Decimosexto domingo del Tiempo
Ordinario
CEC 543-550: el
Reino de Dios
CEC 309-314: la
bondad de Dios y el escándalo del mal
CEC 825, 827: la
mala hierba y la semilla del Evangelio en cada uno de nosotros y en la Iglesia
CEC 1425-1429: la
necesidad de una conversión continua
CEC 2630: la
oración de petición habla profundamente a través del Espíritu Santo
CEC 543-550: el
Reino de Dios
El anuncio del Reino de Dios
543 Todos los
hombres están llamados a entrar en el Reino. Anunciado en primer lugar
a los hijos de Israel (cf. Mt 10, 5-7), este reino mesiánico
está destinado a acoger a los hombres de todas las naciones (cf. Mt 8,
11; 28, 19). Para entrar en él, es necesario acoger la palabra de Jesús:
«La palabra de Dios
se compara a una semilla sembrada en el campo: los que escuchan con fe y se
unen al pequeño rebaño de Cristo han acogido el Reino; después la semilla, por
sí misma, germina y crece hasta el tiempo de la siega» (LG 5).
544 El Reino
pertenece a los pobres y a los pequeños, es decir, a los que lo
acogen con un corazón humilde. Jesús fue enviado para "anunciar la Buena
Nueva a los pobres" (Lc 4, 18; cf. Lc 7, 22).

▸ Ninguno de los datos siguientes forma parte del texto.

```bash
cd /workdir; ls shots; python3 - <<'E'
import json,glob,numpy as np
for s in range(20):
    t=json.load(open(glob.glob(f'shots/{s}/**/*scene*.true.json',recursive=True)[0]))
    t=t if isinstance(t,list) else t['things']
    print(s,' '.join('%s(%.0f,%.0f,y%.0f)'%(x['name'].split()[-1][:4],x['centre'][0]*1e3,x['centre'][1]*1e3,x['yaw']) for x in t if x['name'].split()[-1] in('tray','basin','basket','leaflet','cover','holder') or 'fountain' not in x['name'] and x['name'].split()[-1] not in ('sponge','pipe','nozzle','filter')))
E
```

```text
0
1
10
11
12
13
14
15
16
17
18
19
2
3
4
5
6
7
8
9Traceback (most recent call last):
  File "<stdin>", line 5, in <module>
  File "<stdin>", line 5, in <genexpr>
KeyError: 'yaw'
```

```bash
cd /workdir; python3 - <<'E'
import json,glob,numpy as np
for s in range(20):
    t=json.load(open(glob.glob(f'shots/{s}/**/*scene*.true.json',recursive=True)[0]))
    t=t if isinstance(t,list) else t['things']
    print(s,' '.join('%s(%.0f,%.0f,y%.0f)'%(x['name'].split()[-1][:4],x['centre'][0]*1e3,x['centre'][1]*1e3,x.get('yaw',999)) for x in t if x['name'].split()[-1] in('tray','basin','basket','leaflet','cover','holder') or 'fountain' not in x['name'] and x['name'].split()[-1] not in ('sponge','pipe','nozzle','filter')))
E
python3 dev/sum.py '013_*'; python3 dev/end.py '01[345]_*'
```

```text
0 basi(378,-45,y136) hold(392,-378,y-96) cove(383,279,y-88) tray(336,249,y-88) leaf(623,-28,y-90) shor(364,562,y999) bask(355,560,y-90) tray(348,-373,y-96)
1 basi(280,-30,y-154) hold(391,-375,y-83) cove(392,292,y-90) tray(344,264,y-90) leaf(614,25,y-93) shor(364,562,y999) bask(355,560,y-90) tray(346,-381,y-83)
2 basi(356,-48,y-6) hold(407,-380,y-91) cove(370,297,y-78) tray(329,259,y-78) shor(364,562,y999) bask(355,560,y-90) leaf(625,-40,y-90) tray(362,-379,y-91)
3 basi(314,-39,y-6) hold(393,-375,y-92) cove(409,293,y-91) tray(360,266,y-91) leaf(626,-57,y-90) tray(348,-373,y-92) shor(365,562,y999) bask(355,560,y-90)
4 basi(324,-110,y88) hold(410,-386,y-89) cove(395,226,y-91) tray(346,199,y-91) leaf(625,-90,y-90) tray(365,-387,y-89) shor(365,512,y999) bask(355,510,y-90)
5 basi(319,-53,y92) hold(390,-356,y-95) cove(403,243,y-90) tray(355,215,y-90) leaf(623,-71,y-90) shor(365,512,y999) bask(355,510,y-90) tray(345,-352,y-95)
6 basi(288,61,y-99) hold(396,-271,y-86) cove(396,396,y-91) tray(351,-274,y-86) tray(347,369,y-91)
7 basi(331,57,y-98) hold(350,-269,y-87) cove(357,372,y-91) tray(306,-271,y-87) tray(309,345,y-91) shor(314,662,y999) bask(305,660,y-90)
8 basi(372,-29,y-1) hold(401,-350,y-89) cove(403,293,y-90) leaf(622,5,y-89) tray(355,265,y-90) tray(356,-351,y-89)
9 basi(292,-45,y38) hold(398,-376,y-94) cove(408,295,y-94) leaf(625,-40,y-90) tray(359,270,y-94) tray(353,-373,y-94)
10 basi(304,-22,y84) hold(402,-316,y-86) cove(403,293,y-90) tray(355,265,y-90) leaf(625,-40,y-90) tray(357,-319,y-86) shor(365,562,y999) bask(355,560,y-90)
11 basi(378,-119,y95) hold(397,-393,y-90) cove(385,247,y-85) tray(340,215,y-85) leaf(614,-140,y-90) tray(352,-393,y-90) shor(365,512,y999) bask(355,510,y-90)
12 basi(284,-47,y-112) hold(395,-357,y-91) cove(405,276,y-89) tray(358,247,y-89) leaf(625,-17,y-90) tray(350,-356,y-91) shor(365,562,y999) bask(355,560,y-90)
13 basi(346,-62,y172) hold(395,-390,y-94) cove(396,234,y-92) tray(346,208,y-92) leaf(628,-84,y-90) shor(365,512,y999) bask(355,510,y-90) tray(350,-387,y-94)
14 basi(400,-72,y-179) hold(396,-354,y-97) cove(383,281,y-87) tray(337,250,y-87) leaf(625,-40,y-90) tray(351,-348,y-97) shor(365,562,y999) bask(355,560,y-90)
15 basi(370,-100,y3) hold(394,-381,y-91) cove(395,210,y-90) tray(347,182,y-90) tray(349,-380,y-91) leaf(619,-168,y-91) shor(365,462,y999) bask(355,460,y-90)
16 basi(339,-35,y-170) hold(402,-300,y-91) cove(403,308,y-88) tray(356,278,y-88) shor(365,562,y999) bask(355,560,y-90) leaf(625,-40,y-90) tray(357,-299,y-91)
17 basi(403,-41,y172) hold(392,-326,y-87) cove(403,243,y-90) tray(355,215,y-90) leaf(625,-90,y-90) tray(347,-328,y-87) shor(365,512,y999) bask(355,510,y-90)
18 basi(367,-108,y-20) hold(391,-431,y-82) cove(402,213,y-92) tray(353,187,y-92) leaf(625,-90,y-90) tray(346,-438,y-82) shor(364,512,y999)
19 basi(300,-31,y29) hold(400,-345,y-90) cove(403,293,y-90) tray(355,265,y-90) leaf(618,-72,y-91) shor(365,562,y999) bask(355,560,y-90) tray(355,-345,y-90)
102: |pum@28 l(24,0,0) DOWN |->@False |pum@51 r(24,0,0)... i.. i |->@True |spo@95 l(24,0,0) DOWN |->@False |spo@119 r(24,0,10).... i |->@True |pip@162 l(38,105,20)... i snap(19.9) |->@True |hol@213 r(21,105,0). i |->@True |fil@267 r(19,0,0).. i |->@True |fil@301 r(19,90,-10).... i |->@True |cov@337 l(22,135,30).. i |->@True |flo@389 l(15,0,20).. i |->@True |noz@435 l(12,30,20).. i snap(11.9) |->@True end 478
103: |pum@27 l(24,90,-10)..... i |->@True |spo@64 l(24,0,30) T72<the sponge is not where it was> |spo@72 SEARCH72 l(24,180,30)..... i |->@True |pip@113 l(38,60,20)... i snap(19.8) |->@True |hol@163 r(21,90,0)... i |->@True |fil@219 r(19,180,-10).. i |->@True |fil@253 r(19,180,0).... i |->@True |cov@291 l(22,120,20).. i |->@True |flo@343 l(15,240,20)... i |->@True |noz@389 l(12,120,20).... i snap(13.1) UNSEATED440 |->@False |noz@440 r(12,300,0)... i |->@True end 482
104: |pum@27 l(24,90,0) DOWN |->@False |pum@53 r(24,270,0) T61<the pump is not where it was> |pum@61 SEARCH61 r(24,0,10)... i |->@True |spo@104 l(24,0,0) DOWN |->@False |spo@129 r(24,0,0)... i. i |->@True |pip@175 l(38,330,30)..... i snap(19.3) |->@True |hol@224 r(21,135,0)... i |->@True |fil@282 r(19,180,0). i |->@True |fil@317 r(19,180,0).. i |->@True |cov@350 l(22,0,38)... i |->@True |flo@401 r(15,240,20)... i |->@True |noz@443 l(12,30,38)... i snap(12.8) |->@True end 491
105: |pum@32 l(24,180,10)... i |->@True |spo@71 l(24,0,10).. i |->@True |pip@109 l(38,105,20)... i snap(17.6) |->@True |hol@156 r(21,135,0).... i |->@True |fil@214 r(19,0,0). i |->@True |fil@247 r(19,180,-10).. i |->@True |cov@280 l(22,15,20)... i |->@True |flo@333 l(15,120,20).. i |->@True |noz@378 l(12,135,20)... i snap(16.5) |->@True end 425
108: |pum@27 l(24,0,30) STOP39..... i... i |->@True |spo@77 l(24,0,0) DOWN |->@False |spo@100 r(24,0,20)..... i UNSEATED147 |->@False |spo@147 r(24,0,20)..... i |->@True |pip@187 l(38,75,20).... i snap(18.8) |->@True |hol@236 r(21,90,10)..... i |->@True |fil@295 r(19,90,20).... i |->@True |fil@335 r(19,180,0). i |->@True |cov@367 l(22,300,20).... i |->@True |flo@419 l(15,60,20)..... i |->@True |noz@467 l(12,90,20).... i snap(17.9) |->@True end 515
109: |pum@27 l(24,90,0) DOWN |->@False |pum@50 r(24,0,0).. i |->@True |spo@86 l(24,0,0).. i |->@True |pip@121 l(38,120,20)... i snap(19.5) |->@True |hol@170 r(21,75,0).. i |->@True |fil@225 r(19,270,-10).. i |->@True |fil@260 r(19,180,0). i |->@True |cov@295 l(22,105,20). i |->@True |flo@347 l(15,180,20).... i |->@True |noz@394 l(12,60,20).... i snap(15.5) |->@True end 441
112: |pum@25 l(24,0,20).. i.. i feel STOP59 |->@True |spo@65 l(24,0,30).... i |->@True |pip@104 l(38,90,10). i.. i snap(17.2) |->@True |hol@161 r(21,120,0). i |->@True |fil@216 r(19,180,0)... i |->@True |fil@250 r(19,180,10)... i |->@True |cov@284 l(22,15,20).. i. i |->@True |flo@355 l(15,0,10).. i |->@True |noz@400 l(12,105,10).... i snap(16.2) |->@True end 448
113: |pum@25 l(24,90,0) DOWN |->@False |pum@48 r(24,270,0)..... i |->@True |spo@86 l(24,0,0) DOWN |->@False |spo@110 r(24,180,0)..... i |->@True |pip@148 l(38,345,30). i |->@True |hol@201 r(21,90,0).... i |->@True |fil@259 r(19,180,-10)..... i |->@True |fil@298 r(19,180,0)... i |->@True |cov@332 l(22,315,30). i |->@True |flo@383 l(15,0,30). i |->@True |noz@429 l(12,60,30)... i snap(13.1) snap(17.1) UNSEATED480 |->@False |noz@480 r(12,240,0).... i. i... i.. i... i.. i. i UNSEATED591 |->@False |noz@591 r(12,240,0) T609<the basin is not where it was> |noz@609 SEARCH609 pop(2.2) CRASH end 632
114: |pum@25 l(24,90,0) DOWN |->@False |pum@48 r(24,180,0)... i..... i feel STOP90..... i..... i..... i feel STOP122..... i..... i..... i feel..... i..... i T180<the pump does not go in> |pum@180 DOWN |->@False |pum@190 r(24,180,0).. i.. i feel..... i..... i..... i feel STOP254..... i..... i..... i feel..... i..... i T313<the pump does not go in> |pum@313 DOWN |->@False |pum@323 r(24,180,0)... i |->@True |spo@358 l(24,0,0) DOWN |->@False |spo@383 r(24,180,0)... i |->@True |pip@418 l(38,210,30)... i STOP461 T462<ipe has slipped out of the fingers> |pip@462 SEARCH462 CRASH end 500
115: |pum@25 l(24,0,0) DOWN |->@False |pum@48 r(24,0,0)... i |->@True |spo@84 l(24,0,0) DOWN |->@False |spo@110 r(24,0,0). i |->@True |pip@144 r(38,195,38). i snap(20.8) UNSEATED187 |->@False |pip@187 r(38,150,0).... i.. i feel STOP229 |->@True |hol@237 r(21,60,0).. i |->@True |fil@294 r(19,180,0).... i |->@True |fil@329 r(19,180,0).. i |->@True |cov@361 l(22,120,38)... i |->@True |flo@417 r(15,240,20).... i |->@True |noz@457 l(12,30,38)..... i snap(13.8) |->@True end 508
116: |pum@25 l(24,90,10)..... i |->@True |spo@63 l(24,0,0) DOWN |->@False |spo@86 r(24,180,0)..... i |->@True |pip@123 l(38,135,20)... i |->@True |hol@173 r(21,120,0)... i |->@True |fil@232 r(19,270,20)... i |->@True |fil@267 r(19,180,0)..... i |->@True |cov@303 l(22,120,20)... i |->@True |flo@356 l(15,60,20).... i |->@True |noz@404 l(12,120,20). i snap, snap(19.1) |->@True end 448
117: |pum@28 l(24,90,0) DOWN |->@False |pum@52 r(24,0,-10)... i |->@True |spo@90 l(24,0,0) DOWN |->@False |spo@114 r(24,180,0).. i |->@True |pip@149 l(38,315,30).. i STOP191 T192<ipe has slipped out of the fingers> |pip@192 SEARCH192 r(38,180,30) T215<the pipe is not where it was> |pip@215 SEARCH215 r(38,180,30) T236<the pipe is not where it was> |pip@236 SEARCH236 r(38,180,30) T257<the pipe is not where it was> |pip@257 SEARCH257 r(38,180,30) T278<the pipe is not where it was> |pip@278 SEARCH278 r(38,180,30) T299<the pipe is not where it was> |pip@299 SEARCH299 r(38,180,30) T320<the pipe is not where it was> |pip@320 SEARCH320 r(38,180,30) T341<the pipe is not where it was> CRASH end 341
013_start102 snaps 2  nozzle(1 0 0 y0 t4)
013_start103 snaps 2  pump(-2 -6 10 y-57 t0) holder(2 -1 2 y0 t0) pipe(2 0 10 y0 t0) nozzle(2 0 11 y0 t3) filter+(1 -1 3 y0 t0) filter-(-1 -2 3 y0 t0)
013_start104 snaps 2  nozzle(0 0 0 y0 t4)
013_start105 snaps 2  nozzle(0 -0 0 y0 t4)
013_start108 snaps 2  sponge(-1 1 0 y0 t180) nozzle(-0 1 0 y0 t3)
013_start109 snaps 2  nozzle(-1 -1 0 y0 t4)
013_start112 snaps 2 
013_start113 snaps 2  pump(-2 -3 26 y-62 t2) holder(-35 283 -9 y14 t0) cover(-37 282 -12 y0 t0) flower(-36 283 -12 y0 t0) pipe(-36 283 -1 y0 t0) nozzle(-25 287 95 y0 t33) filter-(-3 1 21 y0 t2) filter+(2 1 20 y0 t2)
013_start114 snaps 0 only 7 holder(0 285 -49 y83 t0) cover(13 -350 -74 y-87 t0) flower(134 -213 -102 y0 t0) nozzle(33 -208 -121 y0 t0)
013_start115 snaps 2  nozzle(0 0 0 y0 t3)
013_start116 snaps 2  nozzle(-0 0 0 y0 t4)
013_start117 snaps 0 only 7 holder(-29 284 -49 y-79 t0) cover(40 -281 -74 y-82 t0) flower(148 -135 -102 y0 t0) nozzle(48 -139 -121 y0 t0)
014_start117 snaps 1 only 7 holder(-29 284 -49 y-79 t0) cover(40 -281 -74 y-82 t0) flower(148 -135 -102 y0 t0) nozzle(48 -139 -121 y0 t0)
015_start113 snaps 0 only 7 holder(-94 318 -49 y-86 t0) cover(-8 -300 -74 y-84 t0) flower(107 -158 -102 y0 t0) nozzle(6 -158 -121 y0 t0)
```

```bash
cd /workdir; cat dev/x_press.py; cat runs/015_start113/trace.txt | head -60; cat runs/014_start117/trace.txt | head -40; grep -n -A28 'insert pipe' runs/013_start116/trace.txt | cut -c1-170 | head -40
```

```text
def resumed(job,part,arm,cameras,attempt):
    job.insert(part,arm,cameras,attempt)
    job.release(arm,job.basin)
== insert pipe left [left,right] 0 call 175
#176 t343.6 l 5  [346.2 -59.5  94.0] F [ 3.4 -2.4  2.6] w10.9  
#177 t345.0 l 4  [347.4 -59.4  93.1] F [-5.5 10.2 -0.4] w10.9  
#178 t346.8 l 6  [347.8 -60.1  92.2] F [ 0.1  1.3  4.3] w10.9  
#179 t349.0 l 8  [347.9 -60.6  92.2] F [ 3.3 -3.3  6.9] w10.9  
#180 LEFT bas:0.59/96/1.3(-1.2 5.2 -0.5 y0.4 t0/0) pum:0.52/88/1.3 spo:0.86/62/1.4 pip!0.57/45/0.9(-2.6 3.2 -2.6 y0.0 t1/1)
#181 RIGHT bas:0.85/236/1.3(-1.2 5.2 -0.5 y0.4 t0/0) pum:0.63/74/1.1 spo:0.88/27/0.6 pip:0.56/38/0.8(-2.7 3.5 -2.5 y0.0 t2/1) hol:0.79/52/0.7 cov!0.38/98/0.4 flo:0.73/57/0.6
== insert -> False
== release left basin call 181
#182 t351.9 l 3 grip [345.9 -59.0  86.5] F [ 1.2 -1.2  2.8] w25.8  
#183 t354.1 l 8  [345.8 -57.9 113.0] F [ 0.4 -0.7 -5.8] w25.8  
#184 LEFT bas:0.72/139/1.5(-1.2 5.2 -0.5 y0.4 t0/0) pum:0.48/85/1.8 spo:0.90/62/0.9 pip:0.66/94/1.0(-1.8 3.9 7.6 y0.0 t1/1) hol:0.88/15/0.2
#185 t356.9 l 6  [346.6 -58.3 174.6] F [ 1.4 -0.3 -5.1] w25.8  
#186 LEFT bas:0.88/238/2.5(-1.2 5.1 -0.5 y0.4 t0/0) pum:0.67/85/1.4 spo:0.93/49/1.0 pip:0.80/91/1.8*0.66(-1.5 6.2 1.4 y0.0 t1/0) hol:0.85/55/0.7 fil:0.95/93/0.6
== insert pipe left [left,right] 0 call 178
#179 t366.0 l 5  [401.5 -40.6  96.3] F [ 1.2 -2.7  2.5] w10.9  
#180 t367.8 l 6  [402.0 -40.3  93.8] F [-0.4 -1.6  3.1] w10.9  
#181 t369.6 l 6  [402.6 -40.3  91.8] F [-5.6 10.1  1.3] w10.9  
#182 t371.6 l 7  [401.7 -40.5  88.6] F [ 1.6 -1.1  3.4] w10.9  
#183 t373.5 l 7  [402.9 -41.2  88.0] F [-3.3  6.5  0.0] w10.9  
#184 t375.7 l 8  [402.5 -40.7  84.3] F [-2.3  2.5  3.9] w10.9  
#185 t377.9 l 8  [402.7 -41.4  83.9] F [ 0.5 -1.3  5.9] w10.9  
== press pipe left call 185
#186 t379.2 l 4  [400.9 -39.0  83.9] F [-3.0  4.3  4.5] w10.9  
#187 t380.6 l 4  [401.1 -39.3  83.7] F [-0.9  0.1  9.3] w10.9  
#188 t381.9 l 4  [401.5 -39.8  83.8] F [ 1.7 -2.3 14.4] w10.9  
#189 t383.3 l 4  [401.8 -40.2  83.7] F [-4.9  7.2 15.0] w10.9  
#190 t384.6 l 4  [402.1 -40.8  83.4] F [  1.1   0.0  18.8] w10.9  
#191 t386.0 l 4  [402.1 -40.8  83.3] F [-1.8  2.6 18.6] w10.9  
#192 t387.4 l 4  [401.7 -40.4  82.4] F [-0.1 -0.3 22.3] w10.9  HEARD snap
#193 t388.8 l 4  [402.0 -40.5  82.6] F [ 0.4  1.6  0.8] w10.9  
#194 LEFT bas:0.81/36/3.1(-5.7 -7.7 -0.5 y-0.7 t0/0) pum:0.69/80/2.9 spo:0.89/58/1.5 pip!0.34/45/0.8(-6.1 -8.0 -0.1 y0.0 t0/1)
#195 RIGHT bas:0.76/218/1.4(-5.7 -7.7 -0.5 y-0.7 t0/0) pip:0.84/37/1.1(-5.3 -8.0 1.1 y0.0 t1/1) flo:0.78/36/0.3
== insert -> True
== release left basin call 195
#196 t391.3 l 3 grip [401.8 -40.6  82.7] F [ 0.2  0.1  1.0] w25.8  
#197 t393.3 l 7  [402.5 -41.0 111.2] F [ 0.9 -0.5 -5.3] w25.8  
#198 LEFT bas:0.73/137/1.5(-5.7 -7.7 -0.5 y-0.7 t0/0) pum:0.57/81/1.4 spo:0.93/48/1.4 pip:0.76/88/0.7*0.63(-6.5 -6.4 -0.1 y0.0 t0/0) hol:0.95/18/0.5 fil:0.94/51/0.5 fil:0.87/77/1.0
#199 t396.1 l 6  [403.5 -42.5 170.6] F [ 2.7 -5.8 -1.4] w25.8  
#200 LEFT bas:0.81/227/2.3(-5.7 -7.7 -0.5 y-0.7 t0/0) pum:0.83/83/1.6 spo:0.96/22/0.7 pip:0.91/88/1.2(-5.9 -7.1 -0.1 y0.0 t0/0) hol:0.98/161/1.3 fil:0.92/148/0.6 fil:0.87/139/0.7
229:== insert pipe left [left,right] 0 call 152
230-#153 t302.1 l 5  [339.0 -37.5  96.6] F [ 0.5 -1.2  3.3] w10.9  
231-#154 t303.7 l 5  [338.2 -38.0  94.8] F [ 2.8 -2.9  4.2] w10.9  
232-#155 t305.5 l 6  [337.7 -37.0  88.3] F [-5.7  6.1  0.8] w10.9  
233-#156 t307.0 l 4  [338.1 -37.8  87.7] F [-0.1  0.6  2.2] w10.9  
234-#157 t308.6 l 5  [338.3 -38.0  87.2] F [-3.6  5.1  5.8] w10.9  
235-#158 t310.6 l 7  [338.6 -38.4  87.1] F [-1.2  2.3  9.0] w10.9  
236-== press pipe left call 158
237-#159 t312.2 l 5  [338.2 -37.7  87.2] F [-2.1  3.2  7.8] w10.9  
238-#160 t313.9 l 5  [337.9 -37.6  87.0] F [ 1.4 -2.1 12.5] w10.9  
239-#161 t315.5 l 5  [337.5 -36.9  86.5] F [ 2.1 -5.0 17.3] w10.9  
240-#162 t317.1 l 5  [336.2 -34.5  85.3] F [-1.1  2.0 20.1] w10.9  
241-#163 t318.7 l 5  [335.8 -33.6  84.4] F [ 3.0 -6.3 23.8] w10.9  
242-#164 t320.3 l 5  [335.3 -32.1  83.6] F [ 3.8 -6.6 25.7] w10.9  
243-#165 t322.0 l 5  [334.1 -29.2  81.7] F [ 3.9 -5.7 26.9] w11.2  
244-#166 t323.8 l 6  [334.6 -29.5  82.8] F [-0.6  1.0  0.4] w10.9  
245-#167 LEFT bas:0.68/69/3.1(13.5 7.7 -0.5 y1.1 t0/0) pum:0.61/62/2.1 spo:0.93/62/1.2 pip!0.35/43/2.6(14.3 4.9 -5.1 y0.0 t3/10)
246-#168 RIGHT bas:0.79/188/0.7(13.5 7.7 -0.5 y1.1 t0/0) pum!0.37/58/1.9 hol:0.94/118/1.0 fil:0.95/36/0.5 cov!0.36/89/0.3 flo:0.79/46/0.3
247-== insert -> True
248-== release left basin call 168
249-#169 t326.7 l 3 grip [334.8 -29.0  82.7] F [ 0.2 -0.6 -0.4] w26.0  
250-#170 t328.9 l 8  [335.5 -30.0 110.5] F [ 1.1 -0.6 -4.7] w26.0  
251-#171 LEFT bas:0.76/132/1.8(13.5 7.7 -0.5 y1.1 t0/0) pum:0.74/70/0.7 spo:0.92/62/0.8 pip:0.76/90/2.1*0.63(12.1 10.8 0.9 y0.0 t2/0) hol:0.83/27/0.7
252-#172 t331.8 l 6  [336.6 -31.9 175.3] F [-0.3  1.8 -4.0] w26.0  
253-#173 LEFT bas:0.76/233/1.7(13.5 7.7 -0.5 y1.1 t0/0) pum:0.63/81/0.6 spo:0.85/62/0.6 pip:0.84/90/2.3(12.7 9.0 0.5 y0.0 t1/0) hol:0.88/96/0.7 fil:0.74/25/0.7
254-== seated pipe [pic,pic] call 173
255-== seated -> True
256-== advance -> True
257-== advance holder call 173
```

Los declara bienaventurados porque de "ellos es el Reino de los
cielos" (Mt 5, 3); a los "pequeños" es a quienes el
Padre se ha dignado revelar las cosas que ha ocultado a los sabios y prudentes
(cf. Mt 11, 25). Jesús, desde el pesebre hasta la cruz
comparte la vida de los pobres; conoce el hambre (cf. Mc 2,
23-26; Mt 21,18), la sed (cf. Jn 4,6-7;
19,28) y la privación (cf. Lc 9, 58). Aún más: se identifica
con los pobres de todas clases y hace del amor activo hacia ellos la condición
para entrar en su Reino (cf. Mt 25, 31-46).
545 Jesús invita a
los pecadores al banquete del Reino: "No he venido a
llamar a justos sino a pecadores" (Mc 2, 17; cf. 1 Tim 1,
15). Les invita a la conversión, sin la cual no se puede entrar en el Reino,
pero les muestra de palabra y con hechos la misericordia sin límites de su
Padre hacia ellos (cf. Lc 15, 11-32) y la inmensa
"alegría en el cielo por un solo pecador que se convierta" (Lc 15,
7). La prueba suprema de este amor será el sacrificio de su propia vida
"para remisión de los pecados" (Mt 26, 28).
546 Jesús llama a
entrar en el Reino a través de las parábolas, rasgo típico de su
enseñanza (cf. Mc 4, 33-34). Por medio de ellas invita al
banquete del Reino (cf. Mt 22, 1-14), pero exige también una
elección radical para alcanzar el Reino, es necesario darlo todo (cf. Mt 13,
44-45); las palabras no bastan, hacen falta obras (cf. Mt 21,
28-32). Las parábolas son como un espejo para el hombre: ¿acoge la palabra como
un suelo duro o como una buena tierra (cf. Mt 13, 3-9)? ¿Qué
hace con los talentos recibidos (cf. Mt 25, 14-30)? Jesús y la
presencia del Reino en este mundo están secretamente en el corazón de las
parábolas. Es preciso entrar en el Reino, es decir, hacerse discípulo de Cristo
para "conocer los Misterios del Reino de los cielos" (Mt 13,
11). Para los que están "fuera" (Mc 4, 11), la enseñanza
de las parábolas es algo enigmático (cf. Mt 13, 10-15).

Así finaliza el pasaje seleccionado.